Fourth Sunday of Easter – 26 April 2026

This Gospel passage underscores what a fragile thing, how easily threatened, our sense of identity is as separate individual human beings, our sense of who we are, why we are.

So much of our contact with the institutions of society has been structured in such a way as to be very dehumanising, depersonalising.

So, today’s Gospel reading is quite the contrast because of the image Christ draws of himself, the image of a shepherd that knows his sheep and calls each of them by name.  In all of God’s people there is no such thing as a faceless, nameless number.  We are, after all, what God has made us to be, uniquely valuable individuals, individual enough to be known and recognised by Christ as a person apart from any other person and valuable enough to be loved by him.

Now that is a staggering thought when it really sinks in.  We are, each one of us, completely known to Christ.  Just think for a moment of all the things about yourself that you like.  All the virtues, the strengths, the temptations resisted, the challenges met, the good deeds done that somehow seem to get unnoticed and un-respected by the people around you.

And then think of all the things about ourselves that we try very hard to keep hidden from the people around us, the weaknesses, the fears, the vices that are really more embarrassing than evil.  The sort of qualities that we feel would make us a good deal less loved, less respected, if they were known.

Well, they are known.  All of the virtue in each of us is seen and known, and named, by Christ.  The world may not notice nor be much impressed by our personal struggles to be virtuous.  But that really doesn’t matter.  Christ does.

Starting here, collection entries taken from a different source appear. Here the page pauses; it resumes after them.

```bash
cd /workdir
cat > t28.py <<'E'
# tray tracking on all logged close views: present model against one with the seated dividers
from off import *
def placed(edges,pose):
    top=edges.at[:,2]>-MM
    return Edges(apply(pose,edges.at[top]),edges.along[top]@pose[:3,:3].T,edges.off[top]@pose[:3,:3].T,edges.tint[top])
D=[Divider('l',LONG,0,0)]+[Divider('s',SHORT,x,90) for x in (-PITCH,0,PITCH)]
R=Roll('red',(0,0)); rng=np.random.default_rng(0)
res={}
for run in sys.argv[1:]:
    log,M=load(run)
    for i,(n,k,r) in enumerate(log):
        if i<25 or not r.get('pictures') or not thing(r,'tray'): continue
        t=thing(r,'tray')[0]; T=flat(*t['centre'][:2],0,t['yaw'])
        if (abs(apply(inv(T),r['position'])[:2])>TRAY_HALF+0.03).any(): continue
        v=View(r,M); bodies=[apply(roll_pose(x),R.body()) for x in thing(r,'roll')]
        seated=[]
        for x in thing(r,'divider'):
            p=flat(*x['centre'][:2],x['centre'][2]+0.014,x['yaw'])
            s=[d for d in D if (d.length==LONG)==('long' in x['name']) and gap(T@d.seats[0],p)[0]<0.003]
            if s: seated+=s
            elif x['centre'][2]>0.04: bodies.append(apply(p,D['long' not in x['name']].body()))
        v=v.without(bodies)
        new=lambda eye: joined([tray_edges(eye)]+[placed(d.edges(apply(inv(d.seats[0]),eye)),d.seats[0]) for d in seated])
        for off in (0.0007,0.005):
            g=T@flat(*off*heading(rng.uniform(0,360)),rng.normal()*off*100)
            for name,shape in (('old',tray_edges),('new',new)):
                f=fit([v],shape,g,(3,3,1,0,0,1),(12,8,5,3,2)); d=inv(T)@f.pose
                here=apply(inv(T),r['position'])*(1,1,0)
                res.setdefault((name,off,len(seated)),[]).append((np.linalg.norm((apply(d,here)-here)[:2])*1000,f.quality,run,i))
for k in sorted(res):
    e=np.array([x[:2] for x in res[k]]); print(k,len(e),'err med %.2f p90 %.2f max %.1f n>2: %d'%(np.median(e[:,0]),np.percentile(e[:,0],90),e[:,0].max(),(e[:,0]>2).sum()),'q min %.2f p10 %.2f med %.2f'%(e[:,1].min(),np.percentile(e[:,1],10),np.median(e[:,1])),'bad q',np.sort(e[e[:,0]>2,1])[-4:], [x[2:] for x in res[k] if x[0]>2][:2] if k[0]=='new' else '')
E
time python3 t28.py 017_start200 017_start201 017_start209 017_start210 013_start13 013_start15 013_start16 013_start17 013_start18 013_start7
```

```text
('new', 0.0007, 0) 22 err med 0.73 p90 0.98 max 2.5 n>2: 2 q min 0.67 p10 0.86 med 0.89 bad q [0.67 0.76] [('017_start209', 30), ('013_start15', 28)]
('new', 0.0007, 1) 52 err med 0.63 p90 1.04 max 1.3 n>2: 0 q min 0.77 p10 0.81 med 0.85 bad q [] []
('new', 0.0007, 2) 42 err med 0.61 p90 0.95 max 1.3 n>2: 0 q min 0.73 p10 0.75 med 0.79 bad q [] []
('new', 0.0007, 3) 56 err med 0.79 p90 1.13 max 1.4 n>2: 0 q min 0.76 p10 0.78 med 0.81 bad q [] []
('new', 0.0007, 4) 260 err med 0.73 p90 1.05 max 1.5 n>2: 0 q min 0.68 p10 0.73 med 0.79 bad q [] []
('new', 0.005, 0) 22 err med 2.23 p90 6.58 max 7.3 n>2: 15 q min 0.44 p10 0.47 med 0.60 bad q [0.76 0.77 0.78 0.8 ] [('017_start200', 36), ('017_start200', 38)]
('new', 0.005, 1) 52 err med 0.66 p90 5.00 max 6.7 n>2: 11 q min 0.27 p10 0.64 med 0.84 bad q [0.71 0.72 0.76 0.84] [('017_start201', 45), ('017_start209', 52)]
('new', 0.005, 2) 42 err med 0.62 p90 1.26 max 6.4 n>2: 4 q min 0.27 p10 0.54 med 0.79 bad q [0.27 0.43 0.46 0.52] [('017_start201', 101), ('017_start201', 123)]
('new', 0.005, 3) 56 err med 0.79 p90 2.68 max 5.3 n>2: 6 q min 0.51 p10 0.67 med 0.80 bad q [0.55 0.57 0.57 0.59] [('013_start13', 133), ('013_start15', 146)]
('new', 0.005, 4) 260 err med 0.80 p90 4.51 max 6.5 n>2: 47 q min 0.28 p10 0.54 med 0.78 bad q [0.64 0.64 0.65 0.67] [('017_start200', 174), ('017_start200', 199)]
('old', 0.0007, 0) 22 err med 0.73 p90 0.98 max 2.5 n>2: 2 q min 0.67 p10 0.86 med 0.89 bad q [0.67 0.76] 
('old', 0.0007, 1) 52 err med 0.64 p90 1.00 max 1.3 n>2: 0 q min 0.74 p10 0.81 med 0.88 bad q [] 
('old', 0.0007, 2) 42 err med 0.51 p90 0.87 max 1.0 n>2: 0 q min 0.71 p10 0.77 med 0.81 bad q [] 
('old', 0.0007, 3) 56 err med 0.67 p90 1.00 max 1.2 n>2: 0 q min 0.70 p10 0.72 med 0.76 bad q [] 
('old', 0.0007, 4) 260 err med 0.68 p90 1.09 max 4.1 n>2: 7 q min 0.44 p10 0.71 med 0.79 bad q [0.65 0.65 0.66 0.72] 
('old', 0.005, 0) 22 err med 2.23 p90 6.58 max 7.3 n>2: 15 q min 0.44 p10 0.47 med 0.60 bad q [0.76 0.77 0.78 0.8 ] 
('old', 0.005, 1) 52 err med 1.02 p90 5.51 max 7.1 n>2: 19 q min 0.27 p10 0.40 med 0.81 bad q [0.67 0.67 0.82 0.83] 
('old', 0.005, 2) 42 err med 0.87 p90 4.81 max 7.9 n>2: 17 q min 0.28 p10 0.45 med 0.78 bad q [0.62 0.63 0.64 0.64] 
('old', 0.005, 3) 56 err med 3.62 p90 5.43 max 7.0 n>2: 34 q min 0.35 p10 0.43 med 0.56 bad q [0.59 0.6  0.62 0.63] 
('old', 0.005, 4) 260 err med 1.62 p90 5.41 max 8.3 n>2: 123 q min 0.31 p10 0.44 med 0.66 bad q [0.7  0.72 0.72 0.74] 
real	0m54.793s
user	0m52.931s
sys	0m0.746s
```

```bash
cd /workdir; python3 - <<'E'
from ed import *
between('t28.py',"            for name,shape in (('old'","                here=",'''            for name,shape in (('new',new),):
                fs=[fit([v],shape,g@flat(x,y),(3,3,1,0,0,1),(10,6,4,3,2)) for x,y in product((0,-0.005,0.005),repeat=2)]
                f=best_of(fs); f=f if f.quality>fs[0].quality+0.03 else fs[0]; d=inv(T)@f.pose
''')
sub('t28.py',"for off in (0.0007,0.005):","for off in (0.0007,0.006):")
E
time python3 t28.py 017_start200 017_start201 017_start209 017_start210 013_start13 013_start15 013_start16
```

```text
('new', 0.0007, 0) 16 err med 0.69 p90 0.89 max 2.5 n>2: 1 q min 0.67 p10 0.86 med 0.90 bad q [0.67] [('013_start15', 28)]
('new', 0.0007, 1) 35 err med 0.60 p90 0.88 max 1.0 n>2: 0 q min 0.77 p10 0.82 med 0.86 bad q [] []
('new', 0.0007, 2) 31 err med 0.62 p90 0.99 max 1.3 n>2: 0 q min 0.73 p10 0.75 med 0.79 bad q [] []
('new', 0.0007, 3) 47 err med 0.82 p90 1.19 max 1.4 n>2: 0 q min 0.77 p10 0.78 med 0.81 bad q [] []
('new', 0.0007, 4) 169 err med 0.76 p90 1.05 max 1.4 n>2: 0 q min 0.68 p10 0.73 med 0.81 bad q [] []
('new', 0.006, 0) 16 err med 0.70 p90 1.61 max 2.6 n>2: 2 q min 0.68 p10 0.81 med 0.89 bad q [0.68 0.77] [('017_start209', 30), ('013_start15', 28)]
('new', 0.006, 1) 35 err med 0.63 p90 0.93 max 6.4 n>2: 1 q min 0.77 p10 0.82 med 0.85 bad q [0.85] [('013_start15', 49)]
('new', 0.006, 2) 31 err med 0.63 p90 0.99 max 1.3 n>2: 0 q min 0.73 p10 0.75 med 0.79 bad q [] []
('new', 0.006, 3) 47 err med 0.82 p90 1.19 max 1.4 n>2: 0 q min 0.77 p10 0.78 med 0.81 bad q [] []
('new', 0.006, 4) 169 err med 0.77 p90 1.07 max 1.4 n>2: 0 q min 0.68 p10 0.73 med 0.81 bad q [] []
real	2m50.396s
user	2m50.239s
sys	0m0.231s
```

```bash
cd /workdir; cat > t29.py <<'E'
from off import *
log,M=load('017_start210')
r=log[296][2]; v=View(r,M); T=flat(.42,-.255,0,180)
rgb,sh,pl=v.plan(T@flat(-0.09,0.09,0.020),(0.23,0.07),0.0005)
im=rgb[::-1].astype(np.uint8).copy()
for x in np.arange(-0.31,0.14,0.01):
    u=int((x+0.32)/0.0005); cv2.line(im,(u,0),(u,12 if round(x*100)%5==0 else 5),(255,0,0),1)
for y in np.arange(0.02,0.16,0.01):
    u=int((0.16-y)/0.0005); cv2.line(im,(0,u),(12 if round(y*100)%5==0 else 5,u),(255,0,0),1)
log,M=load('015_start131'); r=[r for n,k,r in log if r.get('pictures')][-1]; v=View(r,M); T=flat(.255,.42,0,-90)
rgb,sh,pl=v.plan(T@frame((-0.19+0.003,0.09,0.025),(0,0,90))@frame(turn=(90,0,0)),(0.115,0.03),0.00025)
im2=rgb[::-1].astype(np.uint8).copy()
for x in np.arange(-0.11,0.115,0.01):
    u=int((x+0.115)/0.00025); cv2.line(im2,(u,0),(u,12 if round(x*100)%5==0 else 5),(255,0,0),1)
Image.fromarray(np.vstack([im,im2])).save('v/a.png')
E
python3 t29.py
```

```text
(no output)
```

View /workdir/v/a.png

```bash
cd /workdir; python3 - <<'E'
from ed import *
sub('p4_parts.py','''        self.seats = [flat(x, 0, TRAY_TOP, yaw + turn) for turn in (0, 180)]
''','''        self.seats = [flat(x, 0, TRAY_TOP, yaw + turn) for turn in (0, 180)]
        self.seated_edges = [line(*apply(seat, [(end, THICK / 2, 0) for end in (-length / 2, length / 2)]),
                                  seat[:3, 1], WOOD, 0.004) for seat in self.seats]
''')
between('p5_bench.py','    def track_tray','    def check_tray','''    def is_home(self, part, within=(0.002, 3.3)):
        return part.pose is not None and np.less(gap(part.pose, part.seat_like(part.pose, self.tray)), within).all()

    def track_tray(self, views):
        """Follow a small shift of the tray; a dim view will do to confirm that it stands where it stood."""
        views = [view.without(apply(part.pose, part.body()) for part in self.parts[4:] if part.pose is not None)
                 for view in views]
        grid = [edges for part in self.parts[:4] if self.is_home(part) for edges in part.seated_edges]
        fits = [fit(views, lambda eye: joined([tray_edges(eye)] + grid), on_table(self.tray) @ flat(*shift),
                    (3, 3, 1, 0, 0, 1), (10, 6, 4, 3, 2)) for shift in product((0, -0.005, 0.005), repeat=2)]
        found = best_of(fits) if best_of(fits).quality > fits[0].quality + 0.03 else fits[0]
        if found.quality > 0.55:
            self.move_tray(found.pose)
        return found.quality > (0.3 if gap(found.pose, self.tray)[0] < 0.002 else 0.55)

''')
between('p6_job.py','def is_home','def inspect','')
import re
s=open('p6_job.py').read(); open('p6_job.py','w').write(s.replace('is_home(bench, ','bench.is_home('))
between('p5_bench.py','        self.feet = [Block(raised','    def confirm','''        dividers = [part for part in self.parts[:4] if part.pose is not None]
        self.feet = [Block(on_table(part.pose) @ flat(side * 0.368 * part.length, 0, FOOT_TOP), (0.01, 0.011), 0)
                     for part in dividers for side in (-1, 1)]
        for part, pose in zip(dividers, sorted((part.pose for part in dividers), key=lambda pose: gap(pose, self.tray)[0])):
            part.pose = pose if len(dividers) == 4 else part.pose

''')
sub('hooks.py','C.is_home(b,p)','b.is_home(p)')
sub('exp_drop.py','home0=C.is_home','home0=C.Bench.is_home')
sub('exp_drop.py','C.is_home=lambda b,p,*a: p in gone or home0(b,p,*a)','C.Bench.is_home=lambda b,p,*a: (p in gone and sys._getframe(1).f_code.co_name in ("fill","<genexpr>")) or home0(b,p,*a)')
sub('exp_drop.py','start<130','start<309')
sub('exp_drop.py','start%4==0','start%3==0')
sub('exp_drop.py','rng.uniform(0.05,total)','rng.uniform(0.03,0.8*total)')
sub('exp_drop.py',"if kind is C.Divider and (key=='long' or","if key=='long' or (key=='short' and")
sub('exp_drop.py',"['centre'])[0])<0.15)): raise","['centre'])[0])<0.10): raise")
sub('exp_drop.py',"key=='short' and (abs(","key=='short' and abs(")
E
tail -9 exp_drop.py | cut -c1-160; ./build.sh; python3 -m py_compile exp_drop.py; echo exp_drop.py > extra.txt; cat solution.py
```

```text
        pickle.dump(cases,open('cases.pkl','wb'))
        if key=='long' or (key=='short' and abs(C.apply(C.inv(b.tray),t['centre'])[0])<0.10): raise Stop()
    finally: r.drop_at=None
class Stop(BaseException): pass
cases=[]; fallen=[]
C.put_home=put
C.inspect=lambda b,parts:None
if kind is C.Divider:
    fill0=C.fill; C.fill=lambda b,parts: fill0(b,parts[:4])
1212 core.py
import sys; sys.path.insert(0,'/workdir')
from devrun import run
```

And the weaknesses too.  The great truth is that Christ loves and calls by name weak and foolish and fearful people.  Christ has no disdain or contempt for our faults.  He knows human beings too well for that.  He calls us away from those faults, certainly.  He encourages, leads, and shepherds us away from them.  But even that is a gentle and loving process. 

There is, finally, only one measure of what we are, any of us, and that is the great truth that Christ calls each one of us by name.